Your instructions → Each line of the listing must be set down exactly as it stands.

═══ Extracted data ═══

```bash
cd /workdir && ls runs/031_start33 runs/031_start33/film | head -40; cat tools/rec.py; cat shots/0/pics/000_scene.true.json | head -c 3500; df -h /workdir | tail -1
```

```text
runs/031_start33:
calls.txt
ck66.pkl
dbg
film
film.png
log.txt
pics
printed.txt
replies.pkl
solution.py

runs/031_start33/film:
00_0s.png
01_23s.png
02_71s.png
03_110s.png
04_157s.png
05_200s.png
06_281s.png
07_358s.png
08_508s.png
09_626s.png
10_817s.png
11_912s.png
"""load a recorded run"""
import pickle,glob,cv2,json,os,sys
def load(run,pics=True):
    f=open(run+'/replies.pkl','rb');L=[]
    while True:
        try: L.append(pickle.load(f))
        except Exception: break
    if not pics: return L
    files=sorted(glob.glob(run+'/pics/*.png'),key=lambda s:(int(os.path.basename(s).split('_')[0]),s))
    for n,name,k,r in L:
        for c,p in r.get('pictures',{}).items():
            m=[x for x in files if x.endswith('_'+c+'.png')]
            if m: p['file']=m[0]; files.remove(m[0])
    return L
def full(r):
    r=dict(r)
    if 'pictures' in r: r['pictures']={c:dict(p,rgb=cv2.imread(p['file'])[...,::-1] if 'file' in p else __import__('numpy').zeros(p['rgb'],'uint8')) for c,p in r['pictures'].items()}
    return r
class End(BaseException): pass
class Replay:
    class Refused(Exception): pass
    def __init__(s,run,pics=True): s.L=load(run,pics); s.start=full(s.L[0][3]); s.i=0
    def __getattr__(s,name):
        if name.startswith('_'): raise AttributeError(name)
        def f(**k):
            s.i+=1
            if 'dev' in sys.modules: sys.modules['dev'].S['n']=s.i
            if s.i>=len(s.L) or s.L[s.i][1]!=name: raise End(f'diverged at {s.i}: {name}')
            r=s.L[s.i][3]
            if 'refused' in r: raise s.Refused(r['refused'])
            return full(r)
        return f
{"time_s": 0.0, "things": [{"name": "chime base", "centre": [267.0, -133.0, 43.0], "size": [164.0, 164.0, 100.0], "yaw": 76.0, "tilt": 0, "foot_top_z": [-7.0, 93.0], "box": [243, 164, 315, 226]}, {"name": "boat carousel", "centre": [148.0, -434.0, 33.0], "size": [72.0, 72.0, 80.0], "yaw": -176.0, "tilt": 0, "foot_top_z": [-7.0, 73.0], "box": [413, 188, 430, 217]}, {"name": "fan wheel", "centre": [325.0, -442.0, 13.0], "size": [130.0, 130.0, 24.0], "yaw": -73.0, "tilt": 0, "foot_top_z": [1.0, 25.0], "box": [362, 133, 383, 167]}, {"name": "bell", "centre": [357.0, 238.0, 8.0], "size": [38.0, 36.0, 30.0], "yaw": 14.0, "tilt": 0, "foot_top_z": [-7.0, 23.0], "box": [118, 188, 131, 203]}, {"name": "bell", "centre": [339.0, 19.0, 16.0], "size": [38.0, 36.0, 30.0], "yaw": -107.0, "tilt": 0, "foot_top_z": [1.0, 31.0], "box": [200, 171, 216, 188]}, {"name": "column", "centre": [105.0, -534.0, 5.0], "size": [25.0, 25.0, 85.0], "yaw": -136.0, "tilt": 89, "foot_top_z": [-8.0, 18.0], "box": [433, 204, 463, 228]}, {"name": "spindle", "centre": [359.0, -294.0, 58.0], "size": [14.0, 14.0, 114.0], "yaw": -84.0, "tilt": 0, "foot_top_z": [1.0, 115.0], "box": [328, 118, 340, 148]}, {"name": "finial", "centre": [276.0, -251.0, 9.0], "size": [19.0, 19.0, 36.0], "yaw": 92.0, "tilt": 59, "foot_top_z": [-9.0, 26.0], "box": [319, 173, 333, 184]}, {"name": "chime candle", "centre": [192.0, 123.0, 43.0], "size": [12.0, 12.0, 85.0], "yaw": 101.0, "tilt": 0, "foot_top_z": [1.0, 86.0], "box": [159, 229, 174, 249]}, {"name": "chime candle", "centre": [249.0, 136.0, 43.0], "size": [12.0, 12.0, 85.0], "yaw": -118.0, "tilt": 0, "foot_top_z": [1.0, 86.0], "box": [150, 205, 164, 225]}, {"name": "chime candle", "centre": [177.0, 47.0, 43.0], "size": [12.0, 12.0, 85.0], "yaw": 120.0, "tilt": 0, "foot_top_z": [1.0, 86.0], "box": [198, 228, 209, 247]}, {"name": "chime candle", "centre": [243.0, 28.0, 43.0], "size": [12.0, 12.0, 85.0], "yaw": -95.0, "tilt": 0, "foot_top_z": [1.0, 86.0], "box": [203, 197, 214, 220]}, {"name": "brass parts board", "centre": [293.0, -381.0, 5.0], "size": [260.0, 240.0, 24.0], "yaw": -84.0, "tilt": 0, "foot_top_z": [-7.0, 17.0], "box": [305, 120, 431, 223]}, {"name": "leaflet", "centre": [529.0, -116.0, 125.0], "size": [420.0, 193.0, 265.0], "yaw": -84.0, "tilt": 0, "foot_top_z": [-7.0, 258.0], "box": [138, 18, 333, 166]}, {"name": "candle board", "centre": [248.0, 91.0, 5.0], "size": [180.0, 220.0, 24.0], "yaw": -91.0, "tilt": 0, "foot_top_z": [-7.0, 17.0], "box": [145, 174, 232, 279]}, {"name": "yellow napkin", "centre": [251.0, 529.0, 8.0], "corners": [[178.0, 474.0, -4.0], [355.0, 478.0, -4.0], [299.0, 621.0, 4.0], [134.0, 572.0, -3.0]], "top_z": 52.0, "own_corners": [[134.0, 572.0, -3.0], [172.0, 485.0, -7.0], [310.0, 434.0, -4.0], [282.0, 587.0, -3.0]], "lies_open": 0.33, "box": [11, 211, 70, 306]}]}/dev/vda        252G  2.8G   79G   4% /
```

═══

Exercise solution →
```bash
cd /workdir && ls runs/031_start33 runs/031_start33/film | head -40; cat tools/rec.py; cat shots/0/pics/000_scene.true.json | head -c 3500; df -h /workdir | tail -1
```

```text
runs/031_start33:
calls.txt
ck66.pkl
dbg
film
film.png
log.txt
pics
printed.txt
replies.pkl
solution.py

runs/031_start33/film:
00_0s.png
01_23s.png
02_71s.png
03_110s.png
04_157s.png
05_200s.png
06_281s.png
07_358s.png
08_508s.png
09_626s.png
10_817s.png
11_912s.png
"""load a recorded run"""
import pickle,glob,cv2,json,os,sys
def load(run,pics=True):
    f=open(run+'/replies.pkl','rb');L=[]
    while True:
        try: L.append(pickle.load(f))
        except Exception: break
    if not pics: return L
    files=sorted(glob.glob(run+'/pics/*.png'),key=lambda s:(int(os.path.basename(s).split('_')[0]),s))
    for n,name,k,r in L:
        for c,p in r.get('pictures',{}).items():
            m=[x for x in files if x.endswith('_'+c+'.png')]
            if m: p['file']=m[0]; files.remove(m[0])
    return L
def full(r):
    r=dict(r)
    if 'pictures' in r: r['pictures']={c:dict(p,rgb=cv2.imread(p['file'])[...,::-1] if 'file' in p else __import__('numpy').zeros(p['rgb'],'uint8')) for c,p in r['pictures'].items()}
    return r
class End(BaseException): pass
class Replay:
    class Refused(Exception): pass
    def __init__(s,run,pics=True): s.L=load(run,pics); s.start=full(s.L[0][3]); s.i=0
    def __getattr__(s,name):
        if name.startswith('_'): raise AttributeError(name)
        def f(**k):
            s.i+=1
            if 'dev' in sys.modules: sys.modules['dev'].S['n']=s.i
            if s.i>=len(s.L) or s.L[s.i][1]!=name: raise End(f'diverged at {s.i}: {name}')
            r=s.L[s.i][3]
            if 'refused' in r: raise s.Refused(r['refused'])
            return full(r)
        return f
{"time_s": 0.0, "things": [{"name": "chime base", "centre": [267.0, -133.0, 43.0], "size": [164.0, 164.0, 100.0], "yaw": 76.0, "tilt": 0, "foot_top_z": [-7.0, 93.0], "box": [243, 164, 315, 226]}, {"name": "boat carousel", "centre": [148.0, -434.0, 33.0], "size": [72.0, 72.0, 80.0], "yaw": -176.0, "tilt": 0, "foot_top_z": [-7.0, 73.0], "box": [413, 188, 430, 217]}, {"name": "fan wheel", "centre": [325.0, -442.0, 13.0], "size": [130.0, 130.0, 24.0], "yaw": -73.0, "tilt": 0, "foot_top_z": [1.0, 25.0], "box": [362, 133, 383, 167]}, {"name": "bell", "centre": [357.0, 238.0, 8.0], "size": [38.0, 36.0, 30.0], "yaw": 14.0, "tilt": 0, "foot_top_z": [-7.0, 23.0], "box": [118, 188, 131, 203]}, {"name": "bell", "centre": [339.0, 19.0, 16.0], "size": [38.0, 36.0, 30.0], "yaw": -107.0, "tilt": 0, "foot_top_z": [1.0, 31.0], "box": [200, 171, 216, 188]}, {"name": "column", "centre": [105.0, -534.0, 5.0], "size": [25.0, 25.0, 85.0], "yaw": -136.0, "tilt": 89, "foot_top_z": [-8.0, 18.0], "box": [433, 204, 463, 228]}, {"name": "spindle", "centre": [359.0, -294.0, 58.0], "size": [14.0, 14.0, 114.0], "yaw": -84.0, "tilt": 0, "foot_top_z": [1.0, 115.0], "box": [328, 118, 340, 148]}, {"name": "finial", "centre": [276.0, -251.0, 9.0], "size": [19.0, 19.0, 36.0], "yaw": 92.0, "tilt": 59, "foot_top_z": [-9.0, 26.0], "box": [319, 173, 333, 184]}, {"name": "chime candle", "centre": [192.0, 123.0, 43.0], "size": [12.0, 12.0, 85.0], "yaw": 101.0, "tilt": 0, "foot_top_z": [1.0, 86.0], "box": [159, 229, 174, 249]}, {"name": "chime candle", "centre": [249.0, 136.0, 43.0], "size": [12.0, 12.0, 85.0], "yaw": -118.0, "tilt": 0, "foot_top_z": [1.0, 86.0], "box": [150, 205, 164, 225]}, {"name": "chime candle", "centre": [177.0, 47.0, 43.0], "size": [12.0, 12.0, 85.0], "yaw": 120.0, "tilt": 0, "foot_top_z": [1.0, 86.0], "box": [198, 228, 209, 247]}, {"name": "chime candle", "centre": [243.0, 28.0, 43.0], "size": [12.0, 12.0, 85.0], "yaw": -95.0, "tilt": 0, "foot_top_z": [1.0, 86.0], "box": [203, 197, 214, 220]}, {"name": "brass parts board", "centre": [293.0, -381.0, 5.0], "size": [260.0, 240.0, 24.0], "yaw": -84.0, "tilt": 0, "foot_top_z": [-7.0, 17.0], "box": [305, 120, 431, 223]}, {"name": "leaflet", "centre": [529.0, -116.0, 125.0], "size": [420.0, 193.0, 265.0], "yaw": -84.0, "tilt": 0, "foot_top_z": [-7.0, 258.0], "box": [138, 18, 333, 166]}, {"name": "candle board", "centre": [248.0, 91.0, 5.0], "size": [180.0, 220.0, 24.0], "yaw": -91.0, "tilt": 0, "foot_top_z": [-7.0, 17.0], "box": [145, 174, 232, 279]}, {"name": "yellow napkin", "centre": [251.0, 529.0, 8.0], "corners": [[178.0, 474.0, -4.0], [355.0, 478.0, -4.0], [299.0, 621.0, 4.0], [134.0, 572.0, -3.0]], "top_z": 52.0, "own_corners": [[134.0, 572.0, -3.0], [172.0, 485.0, -7.0], [310.0, 434.0, -4.0], [282.0, 587.0, -3.0]], "lies_open": 0.33, "box": [11, 211, 70, 306]}]}/dev/vda        252G  2.8G   79G   4% /
```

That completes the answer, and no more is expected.